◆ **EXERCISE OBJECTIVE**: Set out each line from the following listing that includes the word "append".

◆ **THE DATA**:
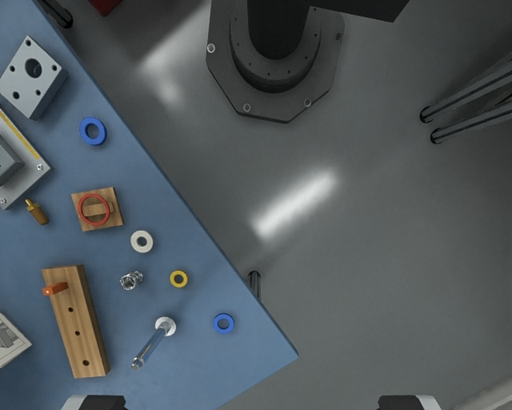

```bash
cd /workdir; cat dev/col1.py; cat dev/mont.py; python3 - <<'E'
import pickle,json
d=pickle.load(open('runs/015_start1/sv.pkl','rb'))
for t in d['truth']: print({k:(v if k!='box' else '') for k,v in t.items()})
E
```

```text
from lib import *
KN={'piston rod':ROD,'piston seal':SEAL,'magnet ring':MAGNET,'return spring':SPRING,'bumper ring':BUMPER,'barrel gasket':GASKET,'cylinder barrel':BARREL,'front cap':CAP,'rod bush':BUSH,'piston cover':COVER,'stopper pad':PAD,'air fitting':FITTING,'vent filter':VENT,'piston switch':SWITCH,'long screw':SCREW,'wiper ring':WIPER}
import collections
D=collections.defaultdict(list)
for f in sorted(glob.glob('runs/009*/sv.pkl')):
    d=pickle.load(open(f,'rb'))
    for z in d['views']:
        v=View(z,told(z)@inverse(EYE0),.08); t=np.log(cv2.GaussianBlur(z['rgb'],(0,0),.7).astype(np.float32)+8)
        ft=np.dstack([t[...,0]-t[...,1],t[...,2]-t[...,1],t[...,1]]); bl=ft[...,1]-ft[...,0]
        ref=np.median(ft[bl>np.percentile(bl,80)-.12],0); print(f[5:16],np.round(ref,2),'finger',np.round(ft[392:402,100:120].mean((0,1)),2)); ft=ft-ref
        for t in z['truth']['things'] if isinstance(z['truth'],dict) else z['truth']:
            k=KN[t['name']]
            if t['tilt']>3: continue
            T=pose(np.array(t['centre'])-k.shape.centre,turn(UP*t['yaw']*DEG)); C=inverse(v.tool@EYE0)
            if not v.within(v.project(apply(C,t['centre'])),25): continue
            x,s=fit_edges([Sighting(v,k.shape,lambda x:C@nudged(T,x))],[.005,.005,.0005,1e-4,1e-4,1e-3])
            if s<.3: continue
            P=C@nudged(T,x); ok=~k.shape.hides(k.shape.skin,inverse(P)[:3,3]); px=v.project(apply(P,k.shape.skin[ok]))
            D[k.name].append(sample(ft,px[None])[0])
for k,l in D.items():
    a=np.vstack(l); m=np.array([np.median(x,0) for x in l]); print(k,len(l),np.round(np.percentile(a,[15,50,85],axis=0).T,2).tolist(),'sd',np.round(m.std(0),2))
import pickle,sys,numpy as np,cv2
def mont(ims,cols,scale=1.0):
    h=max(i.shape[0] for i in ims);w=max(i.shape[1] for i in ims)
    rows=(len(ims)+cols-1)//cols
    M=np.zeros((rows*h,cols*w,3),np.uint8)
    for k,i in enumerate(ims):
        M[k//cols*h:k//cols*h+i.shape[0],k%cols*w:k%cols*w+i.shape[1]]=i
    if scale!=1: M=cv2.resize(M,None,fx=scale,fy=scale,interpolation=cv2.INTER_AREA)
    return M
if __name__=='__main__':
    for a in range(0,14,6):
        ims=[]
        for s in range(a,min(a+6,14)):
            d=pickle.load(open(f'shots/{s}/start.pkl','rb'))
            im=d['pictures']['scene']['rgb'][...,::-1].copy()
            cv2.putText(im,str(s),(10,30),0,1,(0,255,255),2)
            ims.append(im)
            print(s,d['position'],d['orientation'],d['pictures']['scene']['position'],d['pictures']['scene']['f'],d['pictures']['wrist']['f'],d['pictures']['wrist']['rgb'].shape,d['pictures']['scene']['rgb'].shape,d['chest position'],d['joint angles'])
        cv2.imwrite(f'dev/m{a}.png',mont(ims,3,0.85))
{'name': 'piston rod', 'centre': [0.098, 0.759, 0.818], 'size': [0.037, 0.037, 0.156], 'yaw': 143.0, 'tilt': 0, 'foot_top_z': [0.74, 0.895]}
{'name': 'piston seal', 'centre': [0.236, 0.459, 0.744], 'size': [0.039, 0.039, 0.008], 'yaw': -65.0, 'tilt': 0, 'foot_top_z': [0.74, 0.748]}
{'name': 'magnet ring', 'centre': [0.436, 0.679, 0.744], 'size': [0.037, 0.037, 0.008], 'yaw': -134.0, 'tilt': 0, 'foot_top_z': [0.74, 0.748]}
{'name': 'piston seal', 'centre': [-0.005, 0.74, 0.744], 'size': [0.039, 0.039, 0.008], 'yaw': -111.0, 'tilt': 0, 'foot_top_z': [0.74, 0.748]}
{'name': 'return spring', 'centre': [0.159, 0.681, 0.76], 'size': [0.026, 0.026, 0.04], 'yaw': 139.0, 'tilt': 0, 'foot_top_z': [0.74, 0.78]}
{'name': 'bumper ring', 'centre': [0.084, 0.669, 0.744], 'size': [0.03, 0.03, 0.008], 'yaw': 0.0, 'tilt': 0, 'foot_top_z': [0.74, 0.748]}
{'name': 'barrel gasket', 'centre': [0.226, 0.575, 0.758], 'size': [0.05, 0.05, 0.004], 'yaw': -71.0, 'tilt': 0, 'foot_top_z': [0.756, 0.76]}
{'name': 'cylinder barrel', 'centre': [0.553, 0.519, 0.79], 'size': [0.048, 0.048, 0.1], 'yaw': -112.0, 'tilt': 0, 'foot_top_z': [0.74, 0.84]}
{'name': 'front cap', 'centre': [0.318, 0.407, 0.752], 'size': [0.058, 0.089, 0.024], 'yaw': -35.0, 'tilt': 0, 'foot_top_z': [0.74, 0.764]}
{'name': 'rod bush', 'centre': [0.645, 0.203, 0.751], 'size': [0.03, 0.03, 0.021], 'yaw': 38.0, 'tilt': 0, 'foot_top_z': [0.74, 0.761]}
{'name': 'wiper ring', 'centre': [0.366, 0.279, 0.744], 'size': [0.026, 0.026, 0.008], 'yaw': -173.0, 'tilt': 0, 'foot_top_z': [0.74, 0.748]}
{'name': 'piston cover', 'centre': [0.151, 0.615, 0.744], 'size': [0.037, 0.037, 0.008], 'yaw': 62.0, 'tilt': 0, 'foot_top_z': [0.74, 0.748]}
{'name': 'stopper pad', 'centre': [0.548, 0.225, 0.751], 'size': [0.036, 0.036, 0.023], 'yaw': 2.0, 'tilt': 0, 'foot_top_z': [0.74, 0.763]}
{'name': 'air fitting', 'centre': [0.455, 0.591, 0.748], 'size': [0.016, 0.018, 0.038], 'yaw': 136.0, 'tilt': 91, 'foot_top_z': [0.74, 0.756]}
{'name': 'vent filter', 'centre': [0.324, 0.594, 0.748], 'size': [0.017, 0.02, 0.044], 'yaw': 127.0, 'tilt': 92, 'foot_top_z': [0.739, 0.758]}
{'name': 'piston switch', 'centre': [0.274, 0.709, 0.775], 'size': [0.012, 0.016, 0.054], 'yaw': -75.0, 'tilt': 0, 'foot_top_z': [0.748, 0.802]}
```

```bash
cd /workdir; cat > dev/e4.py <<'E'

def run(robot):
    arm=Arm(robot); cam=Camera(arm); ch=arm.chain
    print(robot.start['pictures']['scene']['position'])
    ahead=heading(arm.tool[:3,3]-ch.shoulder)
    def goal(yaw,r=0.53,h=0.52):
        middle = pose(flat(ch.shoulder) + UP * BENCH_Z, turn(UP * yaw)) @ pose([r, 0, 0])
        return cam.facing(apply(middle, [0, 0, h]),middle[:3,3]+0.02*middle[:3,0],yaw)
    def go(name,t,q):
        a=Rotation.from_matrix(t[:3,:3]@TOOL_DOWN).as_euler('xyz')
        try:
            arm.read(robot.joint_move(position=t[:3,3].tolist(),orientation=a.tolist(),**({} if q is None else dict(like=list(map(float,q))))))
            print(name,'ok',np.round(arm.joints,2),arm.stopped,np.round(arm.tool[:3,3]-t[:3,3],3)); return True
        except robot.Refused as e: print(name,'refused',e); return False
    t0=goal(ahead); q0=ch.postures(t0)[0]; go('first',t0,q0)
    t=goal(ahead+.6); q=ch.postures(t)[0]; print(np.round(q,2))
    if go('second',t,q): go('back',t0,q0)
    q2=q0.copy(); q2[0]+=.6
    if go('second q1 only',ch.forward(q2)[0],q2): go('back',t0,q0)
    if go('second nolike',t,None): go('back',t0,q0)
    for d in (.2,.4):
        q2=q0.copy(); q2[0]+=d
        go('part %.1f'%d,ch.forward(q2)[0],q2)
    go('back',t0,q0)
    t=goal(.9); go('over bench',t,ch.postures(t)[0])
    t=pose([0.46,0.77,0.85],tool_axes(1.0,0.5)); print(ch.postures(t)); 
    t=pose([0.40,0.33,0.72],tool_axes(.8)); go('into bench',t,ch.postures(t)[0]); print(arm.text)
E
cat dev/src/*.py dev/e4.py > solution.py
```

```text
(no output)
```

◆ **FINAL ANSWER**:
            D[k.name].append(sample(ft,px[None])[0])
            ims.append(im)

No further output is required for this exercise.